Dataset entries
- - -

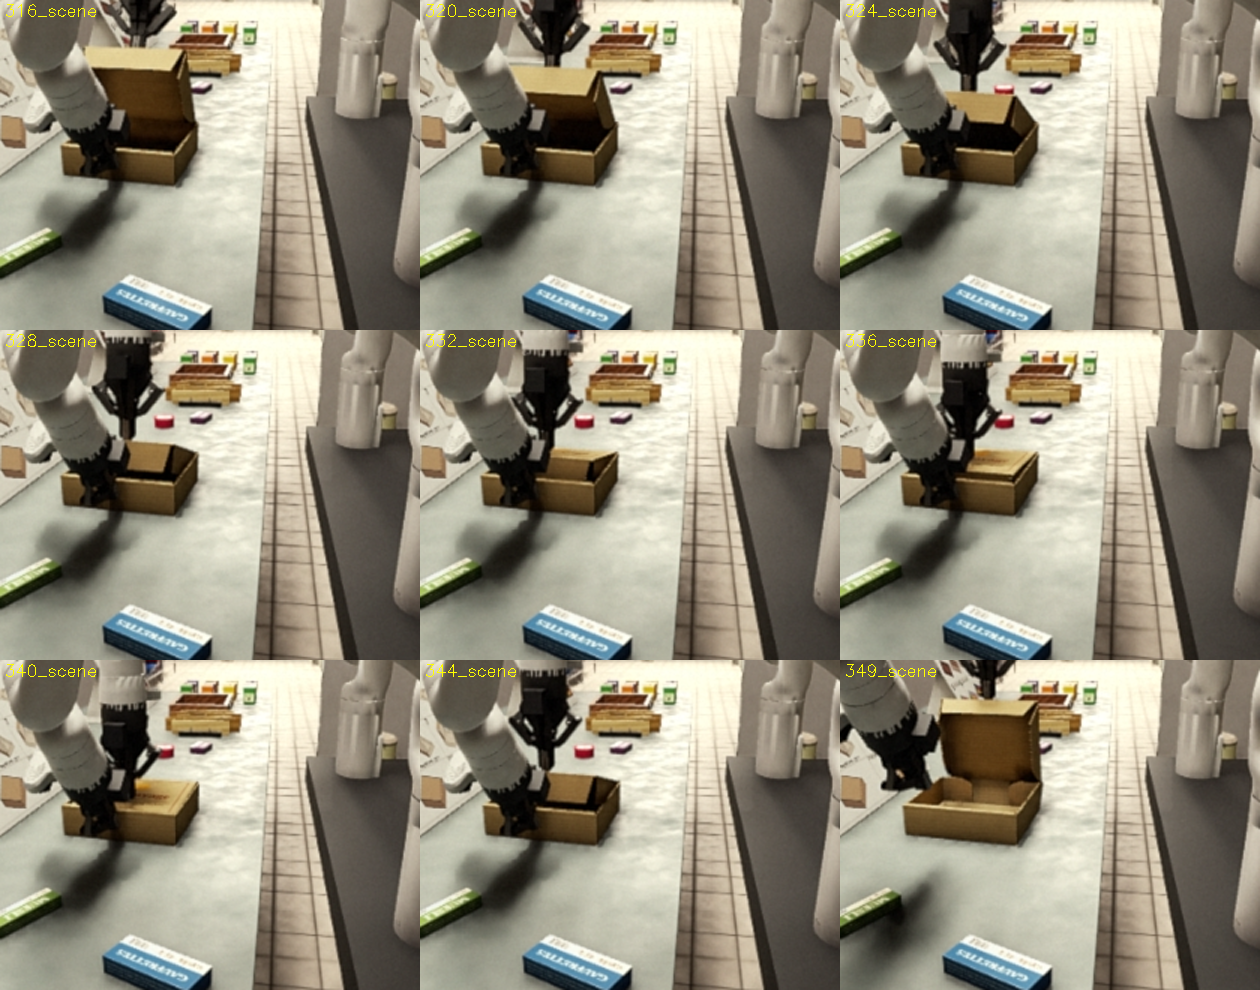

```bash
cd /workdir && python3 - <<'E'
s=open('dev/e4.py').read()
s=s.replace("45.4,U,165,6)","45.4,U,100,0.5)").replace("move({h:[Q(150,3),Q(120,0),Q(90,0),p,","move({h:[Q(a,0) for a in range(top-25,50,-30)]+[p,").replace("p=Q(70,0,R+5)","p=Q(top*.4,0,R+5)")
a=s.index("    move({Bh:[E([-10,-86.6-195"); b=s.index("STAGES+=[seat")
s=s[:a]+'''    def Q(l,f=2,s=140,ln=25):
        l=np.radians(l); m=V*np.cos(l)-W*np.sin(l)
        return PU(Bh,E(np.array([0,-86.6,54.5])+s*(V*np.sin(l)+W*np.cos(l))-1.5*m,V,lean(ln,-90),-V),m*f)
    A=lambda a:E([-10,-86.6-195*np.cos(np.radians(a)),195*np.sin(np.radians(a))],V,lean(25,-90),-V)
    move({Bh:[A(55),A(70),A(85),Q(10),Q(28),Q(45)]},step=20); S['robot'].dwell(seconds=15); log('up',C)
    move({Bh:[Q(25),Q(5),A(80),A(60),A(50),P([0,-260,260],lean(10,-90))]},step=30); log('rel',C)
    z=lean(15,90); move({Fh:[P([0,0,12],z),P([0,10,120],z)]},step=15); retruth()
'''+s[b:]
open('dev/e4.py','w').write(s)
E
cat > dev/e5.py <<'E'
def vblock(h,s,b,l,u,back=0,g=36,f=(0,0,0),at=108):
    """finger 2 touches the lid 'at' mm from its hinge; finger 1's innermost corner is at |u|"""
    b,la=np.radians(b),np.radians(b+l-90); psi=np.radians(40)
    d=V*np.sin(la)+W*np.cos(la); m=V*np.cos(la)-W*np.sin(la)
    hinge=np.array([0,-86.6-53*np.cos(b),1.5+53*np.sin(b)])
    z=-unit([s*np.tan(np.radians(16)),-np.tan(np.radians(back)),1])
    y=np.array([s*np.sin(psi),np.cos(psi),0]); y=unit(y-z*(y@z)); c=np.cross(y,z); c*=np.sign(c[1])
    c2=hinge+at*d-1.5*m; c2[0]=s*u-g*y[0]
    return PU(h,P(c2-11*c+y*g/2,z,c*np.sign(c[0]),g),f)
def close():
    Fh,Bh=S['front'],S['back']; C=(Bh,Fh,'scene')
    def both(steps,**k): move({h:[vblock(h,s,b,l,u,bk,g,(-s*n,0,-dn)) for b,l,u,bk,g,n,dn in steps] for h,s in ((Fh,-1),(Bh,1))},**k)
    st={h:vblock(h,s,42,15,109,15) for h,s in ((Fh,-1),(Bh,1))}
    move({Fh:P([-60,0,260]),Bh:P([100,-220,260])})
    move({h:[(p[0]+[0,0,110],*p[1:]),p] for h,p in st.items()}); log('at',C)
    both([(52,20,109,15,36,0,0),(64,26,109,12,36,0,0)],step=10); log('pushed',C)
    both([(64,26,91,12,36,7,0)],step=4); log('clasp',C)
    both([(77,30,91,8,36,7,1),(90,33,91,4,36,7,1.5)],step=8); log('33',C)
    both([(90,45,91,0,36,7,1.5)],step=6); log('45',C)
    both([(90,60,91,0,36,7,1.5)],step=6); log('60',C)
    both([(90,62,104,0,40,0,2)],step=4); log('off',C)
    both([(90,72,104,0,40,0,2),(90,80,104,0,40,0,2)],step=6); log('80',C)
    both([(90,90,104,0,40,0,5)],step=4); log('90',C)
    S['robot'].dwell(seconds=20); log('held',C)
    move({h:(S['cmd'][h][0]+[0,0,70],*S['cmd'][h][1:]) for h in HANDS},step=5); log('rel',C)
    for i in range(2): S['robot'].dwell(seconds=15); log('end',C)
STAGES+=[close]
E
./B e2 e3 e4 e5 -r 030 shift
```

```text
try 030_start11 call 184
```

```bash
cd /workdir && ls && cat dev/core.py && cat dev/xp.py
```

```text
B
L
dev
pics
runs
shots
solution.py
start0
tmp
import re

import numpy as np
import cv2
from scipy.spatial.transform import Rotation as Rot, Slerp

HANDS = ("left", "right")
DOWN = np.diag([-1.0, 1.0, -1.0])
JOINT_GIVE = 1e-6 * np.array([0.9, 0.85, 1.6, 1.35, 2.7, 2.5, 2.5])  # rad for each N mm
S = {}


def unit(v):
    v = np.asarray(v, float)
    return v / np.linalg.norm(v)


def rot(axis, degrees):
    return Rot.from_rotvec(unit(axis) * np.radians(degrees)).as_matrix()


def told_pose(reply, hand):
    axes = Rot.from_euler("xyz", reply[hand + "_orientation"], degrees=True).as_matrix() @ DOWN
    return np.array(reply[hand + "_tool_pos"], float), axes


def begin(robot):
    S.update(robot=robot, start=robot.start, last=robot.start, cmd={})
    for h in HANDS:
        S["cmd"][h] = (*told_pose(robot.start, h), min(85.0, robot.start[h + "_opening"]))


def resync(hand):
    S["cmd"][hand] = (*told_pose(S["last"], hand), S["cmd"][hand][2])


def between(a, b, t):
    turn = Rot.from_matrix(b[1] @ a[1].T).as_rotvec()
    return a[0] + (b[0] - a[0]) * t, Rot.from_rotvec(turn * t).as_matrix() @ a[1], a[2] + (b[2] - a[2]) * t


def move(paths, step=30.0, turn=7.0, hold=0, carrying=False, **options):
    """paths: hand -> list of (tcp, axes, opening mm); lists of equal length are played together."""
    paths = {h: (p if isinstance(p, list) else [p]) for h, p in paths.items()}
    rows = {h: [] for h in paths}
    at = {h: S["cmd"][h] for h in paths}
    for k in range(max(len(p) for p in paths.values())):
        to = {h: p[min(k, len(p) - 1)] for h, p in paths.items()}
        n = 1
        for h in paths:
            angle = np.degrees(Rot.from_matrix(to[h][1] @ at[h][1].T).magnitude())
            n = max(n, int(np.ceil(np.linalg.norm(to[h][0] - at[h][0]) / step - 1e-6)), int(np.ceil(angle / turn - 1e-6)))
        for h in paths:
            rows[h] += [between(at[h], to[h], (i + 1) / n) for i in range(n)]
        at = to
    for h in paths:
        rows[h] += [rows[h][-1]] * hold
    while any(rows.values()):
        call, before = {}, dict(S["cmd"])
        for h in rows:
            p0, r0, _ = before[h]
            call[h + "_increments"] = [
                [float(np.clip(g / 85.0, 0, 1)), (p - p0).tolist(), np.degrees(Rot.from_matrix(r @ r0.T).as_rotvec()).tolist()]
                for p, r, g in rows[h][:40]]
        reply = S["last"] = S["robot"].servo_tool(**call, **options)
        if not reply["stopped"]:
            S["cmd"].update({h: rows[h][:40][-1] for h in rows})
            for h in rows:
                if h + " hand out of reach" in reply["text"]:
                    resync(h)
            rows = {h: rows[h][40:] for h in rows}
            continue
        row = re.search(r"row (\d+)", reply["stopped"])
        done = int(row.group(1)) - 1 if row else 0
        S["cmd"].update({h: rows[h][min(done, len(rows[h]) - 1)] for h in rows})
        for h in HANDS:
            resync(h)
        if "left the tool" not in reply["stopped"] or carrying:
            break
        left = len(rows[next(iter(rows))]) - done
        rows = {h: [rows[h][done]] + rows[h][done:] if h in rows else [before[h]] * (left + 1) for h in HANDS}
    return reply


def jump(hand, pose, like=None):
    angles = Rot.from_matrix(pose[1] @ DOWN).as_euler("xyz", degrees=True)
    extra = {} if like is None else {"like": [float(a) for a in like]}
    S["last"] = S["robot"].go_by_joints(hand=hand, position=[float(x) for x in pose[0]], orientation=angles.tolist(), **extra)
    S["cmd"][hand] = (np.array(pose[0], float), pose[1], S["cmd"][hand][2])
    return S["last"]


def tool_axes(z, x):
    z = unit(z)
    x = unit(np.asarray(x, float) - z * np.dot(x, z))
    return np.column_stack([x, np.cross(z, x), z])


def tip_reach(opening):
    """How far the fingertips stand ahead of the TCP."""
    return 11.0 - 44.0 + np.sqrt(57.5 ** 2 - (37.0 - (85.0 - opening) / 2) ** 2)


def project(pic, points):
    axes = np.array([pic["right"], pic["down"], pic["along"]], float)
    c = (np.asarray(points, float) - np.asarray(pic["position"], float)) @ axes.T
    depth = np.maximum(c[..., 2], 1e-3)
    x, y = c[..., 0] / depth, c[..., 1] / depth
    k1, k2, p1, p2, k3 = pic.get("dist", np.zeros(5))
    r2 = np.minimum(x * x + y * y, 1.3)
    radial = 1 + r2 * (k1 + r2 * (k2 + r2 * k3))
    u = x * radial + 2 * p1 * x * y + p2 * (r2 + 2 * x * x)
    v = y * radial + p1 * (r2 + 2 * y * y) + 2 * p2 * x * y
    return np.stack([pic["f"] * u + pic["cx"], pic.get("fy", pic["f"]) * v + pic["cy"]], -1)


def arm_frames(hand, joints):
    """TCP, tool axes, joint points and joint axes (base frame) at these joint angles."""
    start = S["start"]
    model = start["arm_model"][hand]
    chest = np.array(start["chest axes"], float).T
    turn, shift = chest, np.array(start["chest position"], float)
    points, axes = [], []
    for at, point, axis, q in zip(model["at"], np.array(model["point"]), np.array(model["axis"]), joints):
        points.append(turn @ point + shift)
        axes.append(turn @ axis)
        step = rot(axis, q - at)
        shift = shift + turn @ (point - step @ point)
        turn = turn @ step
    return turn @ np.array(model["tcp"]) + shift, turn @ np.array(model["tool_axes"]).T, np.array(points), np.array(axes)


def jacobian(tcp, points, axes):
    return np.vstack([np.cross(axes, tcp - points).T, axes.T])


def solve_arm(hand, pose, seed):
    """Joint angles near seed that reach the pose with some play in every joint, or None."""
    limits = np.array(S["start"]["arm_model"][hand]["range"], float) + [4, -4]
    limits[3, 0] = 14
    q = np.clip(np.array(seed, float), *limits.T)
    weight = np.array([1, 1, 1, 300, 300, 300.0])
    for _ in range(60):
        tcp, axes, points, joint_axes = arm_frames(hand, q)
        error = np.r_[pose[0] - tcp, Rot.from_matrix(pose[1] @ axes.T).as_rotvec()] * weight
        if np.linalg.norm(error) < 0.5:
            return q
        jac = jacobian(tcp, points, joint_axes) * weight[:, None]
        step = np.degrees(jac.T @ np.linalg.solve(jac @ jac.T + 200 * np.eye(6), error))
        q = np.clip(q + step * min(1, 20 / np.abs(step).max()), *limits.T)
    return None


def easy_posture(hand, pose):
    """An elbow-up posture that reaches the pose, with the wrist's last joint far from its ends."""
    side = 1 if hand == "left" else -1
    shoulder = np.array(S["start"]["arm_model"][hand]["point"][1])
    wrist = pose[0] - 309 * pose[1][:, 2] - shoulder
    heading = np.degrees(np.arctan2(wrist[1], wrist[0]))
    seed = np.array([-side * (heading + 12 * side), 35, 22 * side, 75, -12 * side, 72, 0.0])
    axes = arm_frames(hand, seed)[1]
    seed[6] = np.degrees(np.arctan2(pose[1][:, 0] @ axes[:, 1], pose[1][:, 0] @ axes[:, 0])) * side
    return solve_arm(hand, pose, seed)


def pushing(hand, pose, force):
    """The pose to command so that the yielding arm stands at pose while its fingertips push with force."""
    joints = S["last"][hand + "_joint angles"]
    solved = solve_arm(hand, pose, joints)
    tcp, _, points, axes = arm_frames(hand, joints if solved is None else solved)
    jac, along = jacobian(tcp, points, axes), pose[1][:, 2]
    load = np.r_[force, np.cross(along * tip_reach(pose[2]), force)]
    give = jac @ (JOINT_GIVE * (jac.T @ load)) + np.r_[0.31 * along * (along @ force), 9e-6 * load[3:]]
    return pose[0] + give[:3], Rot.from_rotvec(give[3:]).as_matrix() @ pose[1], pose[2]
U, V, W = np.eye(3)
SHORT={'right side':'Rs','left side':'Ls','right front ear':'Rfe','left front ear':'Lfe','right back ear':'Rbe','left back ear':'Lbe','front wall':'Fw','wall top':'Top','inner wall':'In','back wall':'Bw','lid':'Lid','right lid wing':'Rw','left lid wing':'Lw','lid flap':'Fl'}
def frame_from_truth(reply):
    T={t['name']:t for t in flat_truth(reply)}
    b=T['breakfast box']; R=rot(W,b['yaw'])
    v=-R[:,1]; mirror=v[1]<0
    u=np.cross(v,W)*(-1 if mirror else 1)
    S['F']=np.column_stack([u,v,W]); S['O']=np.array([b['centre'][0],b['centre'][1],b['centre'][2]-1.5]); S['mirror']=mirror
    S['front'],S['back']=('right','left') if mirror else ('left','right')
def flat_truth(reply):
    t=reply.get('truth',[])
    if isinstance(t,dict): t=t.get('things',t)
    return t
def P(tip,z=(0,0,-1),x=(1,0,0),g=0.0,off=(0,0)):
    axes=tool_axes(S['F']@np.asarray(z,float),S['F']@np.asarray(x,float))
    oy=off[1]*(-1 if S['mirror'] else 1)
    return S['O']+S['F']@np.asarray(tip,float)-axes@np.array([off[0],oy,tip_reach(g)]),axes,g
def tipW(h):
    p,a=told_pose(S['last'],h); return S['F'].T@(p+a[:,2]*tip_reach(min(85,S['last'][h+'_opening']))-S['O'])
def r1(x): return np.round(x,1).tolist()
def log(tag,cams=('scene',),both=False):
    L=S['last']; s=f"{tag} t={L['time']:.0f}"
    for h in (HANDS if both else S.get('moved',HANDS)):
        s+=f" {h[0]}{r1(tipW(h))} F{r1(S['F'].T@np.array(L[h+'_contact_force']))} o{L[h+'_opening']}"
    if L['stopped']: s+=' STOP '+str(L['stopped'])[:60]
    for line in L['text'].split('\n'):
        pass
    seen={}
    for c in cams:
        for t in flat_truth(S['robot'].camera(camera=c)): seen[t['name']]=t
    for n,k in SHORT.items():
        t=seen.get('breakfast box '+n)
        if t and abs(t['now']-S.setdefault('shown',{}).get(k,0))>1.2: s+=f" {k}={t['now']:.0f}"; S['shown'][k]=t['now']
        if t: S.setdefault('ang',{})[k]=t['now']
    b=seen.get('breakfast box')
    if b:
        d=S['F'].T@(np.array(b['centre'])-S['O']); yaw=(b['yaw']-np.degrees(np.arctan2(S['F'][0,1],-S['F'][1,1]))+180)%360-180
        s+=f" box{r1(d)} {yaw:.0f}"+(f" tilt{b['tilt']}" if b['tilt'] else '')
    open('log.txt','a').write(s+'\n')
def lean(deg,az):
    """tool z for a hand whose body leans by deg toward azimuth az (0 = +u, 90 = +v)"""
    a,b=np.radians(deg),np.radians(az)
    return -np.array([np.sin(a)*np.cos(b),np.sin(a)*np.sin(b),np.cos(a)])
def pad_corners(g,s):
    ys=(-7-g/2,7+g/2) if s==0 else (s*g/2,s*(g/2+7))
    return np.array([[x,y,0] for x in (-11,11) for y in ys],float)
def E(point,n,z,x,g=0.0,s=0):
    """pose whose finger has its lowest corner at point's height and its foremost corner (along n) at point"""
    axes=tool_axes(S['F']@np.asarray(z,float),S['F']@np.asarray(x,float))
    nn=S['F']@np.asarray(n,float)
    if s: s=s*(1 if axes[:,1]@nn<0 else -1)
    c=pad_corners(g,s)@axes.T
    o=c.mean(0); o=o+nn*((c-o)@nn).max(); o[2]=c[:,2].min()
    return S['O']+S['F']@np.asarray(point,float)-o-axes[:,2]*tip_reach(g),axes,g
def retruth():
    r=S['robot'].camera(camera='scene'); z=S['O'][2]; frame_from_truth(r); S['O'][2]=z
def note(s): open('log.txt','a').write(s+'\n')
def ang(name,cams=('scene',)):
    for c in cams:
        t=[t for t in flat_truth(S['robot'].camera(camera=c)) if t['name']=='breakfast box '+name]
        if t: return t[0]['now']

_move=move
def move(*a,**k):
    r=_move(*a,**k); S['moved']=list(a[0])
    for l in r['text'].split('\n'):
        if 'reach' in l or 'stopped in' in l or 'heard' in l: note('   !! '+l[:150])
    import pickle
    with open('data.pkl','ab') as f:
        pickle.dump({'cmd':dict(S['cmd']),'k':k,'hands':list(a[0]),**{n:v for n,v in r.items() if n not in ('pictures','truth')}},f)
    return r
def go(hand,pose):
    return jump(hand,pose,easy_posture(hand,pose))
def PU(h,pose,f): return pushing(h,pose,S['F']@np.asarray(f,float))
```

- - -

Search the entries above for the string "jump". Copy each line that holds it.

def jump(hand, pose, like=None):
    return jump(hand,pose,easy_posture(hand,pose))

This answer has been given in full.